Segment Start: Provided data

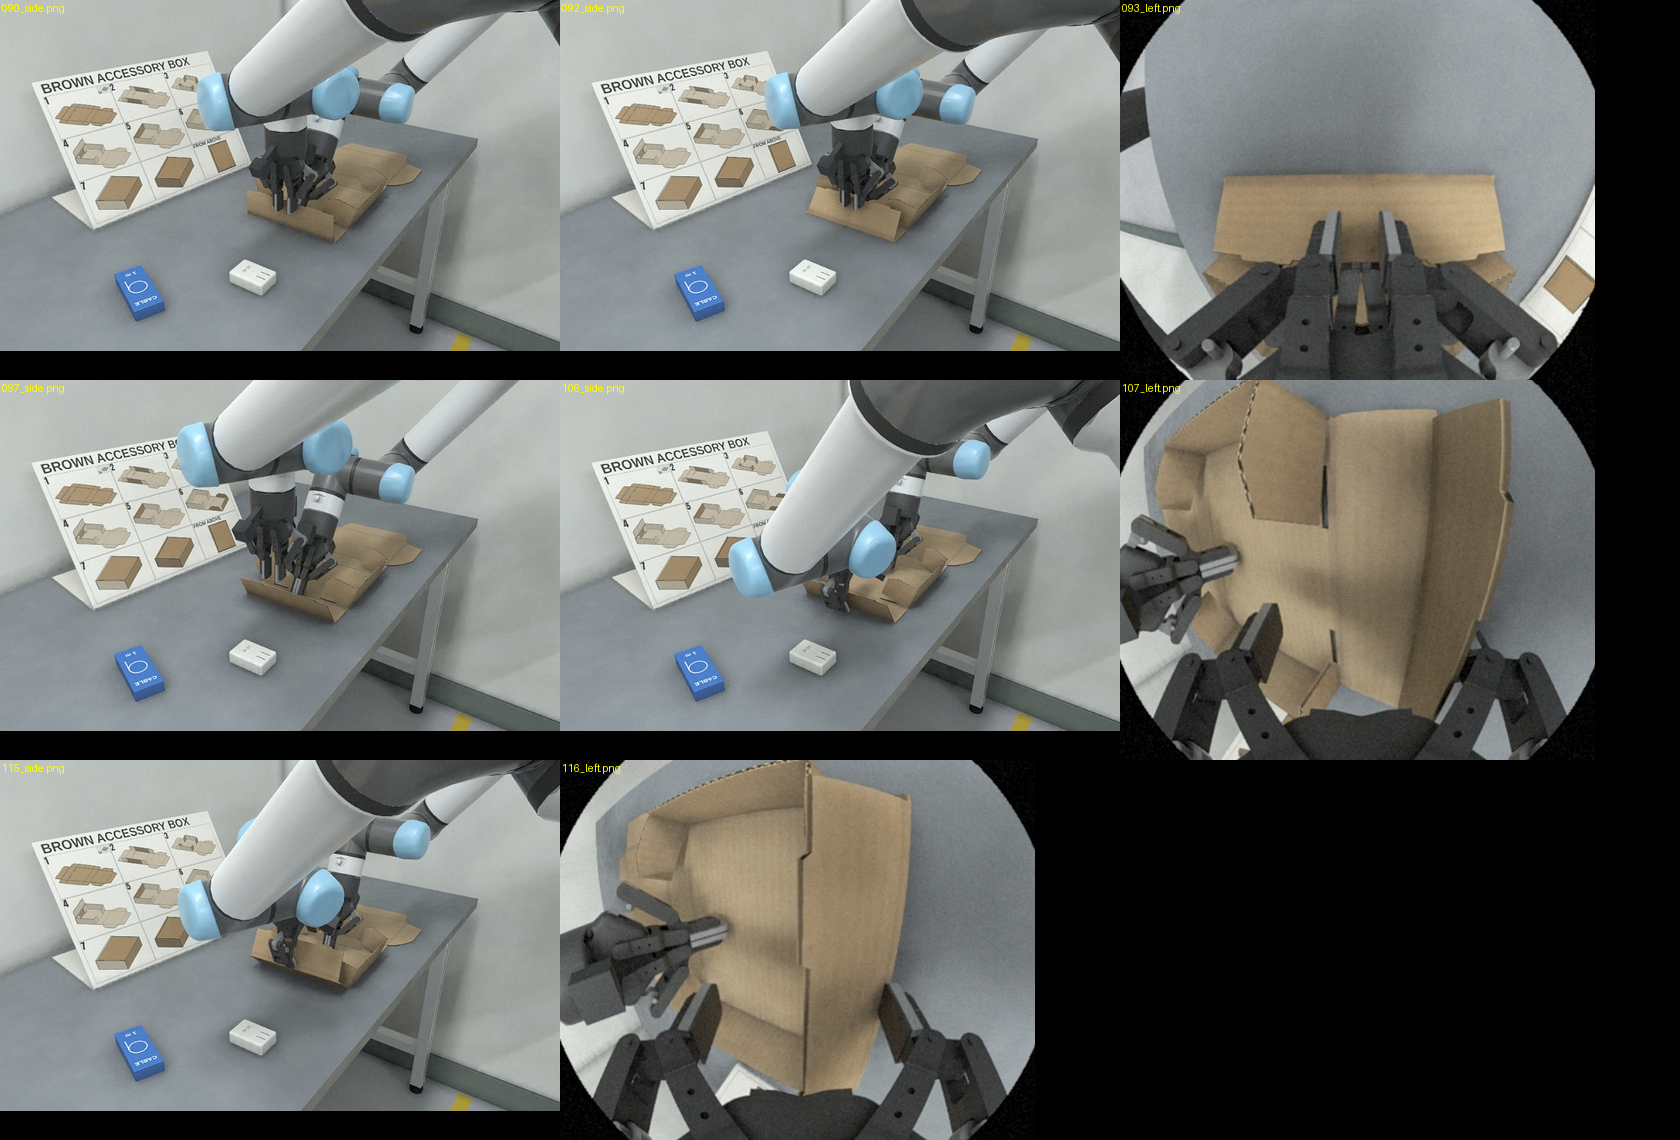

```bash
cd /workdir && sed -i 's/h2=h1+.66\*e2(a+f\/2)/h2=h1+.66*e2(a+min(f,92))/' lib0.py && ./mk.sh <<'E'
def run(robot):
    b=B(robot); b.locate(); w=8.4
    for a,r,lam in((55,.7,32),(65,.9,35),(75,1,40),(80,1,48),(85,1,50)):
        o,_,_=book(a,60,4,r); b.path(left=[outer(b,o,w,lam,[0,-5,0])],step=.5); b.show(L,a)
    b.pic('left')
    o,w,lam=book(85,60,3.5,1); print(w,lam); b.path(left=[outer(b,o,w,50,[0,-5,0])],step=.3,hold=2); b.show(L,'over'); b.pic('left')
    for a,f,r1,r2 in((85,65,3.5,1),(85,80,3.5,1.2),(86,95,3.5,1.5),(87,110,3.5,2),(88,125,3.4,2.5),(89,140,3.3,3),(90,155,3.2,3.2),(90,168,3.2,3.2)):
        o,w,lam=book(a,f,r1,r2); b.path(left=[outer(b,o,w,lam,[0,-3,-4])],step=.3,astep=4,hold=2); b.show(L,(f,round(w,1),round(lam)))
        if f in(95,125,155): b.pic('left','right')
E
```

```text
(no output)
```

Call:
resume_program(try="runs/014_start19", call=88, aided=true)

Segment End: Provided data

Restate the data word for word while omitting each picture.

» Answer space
```bash
cd /workdir && sed -i 's/h2=h1+.66\*e2(a+f\/2)/h2=h1+.66*e2(a+min(f,92))/' lib0.py && ./mk.sh <<'E'
def run(robot):
    b=B(robot); b.locate(); w=8.4
    for a,r,lam in((55,.7,32),(65,.9,35),(75,1,40),(80,1,48),(85,1,50)):
        o,_,_=book(a,60,4,r); b.path(left=[outer(b,o,w,lam,[0,-5,0])],step=.5); b.show(L,a)
    b.pic('left')
    o,w,lam=book(85,60,3.5,1); print(w,lam); b.path(left=[outer(b,o,w,50,[0,-5,0])],step=.3,hold=2); b.show(L,'over'); b.pic('left')
    for a,f,r1,r2 in((85,65,3.5,1),(85,80,3.5,1.2),(86,95,3.5,1.5),(87,110,3.5,2),(88,125,3.4,2.5),(89,140,3.3,3),(90,155,3.2,3.2),(90,168,3.2,3.2)):
        o,w,lam=book(a,f,r1,r2); b.path(left=[outer(b,o,w,lam,[0,-3,-4])],step=.3,astep=4,hold=2); b.show(L,(f,round(w,1),round(lam)))
        if f in(95,125,155): b.pic('left','right')
E
```

```text
(no output)
```

Call:
resume_program(try="runs/014_start19", call=88, aided=true)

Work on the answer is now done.